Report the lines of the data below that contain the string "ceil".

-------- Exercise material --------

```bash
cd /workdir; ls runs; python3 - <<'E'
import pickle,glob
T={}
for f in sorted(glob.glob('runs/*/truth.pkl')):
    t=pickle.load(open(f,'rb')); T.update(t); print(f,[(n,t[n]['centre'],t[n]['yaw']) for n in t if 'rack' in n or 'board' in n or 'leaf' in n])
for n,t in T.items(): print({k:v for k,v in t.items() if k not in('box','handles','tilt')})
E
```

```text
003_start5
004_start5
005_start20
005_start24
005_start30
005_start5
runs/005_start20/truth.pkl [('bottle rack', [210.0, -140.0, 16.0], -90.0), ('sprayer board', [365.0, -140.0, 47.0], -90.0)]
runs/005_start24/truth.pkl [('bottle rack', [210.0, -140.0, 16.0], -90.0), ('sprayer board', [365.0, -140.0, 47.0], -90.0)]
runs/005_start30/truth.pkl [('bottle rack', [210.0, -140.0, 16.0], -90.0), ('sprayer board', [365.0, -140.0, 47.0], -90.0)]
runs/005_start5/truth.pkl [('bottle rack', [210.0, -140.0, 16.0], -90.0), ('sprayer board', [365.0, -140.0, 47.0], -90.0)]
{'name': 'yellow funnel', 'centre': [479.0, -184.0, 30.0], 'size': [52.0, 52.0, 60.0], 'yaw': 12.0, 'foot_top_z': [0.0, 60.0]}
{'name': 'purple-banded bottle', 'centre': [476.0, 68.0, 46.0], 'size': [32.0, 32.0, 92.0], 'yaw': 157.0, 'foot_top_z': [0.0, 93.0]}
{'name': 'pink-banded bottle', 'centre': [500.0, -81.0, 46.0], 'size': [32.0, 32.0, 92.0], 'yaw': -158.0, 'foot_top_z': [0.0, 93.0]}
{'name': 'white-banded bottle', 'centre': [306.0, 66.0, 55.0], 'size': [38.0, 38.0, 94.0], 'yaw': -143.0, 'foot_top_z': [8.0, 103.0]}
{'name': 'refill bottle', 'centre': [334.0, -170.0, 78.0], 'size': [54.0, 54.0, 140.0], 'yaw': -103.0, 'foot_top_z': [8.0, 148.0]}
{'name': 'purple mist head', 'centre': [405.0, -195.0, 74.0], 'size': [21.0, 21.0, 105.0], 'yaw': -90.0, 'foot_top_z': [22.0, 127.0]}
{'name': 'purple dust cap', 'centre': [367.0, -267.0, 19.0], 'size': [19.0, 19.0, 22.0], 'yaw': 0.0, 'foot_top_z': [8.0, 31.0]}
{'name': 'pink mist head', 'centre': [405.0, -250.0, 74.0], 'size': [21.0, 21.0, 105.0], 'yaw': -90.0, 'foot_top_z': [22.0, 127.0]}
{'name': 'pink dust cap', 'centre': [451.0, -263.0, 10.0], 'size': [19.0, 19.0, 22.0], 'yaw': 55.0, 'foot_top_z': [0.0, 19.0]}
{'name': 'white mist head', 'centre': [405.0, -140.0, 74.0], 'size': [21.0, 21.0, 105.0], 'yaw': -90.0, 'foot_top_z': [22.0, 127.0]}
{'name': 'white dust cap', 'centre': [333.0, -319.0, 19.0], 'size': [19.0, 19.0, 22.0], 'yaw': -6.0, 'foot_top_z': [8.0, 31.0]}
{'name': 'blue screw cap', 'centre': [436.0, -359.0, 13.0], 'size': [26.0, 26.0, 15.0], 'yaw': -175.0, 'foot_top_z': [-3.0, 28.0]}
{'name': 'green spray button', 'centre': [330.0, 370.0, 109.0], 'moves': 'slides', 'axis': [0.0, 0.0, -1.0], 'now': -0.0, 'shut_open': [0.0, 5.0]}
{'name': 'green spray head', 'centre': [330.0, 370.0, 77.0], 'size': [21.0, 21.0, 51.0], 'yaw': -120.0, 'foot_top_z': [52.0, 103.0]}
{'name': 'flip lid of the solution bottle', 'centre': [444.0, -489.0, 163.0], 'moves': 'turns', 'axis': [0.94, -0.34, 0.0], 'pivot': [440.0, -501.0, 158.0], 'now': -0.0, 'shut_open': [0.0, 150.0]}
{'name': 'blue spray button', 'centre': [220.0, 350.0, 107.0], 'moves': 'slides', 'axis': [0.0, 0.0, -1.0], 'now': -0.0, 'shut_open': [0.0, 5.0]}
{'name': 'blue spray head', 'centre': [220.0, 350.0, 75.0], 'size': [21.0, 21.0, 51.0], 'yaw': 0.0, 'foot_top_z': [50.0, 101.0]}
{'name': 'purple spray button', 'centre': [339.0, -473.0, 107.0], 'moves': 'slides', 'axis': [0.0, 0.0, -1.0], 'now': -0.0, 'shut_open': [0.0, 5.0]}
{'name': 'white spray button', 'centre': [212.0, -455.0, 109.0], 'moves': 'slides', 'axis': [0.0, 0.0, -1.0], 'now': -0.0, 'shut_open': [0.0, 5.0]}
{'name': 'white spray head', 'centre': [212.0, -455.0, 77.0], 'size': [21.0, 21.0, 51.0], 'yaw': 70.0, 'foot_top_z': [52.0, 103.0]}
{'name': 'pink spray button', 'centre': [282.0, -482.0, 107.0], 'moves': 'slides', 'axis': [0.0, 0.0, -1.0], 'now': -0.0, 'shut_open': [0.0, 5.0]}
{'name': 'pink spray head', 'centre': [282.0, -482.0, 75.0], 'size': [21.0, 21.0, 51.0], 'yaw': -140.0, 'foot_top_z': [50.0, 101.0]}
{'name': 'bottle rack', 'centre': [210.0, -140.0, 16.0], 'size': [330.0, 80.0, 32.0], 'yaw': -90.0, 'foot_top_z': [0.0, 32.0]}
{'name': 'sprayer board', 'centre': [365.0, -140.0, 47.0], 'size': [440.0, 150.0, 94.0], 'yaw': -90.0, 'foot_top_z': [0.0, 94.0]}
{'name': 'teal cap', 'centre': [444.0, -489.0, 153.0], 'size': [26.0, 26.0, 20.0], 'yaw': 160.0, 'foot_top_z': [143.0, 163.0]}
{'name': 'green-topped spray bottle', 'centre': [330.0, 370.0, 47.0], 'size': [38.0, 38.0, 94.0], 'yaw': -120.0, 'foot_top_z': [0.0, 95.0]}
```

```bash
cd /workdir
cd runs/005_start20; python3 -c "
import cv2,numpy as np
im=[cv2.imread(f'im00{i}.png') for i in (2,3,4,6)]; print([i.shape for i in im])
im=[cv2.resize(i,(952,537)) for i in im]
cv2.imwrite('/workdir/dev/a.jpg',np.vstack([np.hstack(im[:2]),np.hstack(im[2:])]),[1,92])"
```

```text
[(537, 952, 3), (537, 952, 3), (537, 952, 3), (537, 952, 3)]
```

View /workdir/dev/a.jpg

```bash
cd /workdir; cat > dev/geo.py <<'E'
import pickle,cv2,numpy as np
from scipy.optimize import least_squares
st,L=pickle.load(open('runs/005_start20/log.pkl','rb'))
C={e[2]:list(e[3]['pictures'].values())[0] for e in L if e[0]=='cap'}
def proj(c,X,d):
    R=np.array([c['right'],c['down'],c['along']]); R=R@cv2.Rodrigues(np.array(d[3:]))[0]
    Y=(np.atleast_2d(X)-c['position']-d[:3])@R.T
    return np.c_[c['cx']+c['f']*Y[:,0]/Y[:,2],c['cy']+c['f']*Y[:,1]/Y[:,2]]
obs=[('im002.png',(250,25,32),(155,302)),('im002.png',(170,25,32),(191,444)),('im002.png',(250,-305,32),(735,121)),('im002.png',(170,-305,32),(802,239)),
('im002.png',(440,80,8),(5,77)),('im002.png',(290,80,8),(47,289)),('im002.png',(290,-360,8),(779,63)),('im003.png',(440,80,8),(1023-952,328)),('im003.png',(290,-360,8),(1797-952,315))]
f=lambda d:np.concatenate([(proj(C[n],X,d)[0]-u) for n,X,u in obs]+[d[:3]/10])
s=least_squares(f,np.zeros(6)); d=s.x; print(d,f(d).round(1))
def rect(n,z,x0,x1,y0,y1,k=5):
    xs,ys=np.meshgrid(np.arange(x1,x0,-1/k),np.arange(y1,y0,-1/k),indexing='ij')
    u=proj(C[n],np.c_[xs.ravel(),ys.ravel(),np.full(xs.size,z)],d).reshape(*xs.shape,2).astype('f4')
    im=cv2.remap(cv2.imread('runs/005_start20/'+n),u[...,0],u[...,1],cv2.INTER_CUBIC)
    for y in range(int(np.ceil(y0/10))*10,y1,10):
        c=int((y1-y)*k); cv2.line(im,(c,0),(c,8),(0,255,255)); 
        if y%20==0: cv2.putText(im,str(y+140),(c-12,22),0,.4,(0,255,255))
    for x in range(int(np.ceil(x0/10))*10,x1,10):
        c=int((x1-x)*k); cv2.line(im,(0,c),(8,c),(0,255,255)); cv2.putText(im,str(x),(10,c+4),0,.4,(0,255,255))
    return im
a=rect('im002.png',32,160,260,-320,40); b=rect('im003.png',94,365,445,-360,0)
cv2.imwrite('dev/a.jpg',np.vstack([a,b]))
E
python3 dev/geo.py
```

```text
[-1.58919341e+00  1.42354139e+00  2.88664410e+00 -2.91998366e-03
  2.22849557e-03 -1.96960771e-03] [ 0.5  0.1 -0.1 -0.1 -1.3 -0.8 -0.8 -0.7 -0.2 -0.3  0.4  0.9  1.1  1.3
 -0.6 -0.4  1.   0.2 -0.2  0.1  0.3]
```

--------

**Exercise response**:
    for y in range(int(np.ceil(y0/10))*10,y1,10):
    for x in range(int(np.ceil(x0/10))*10,x1,10):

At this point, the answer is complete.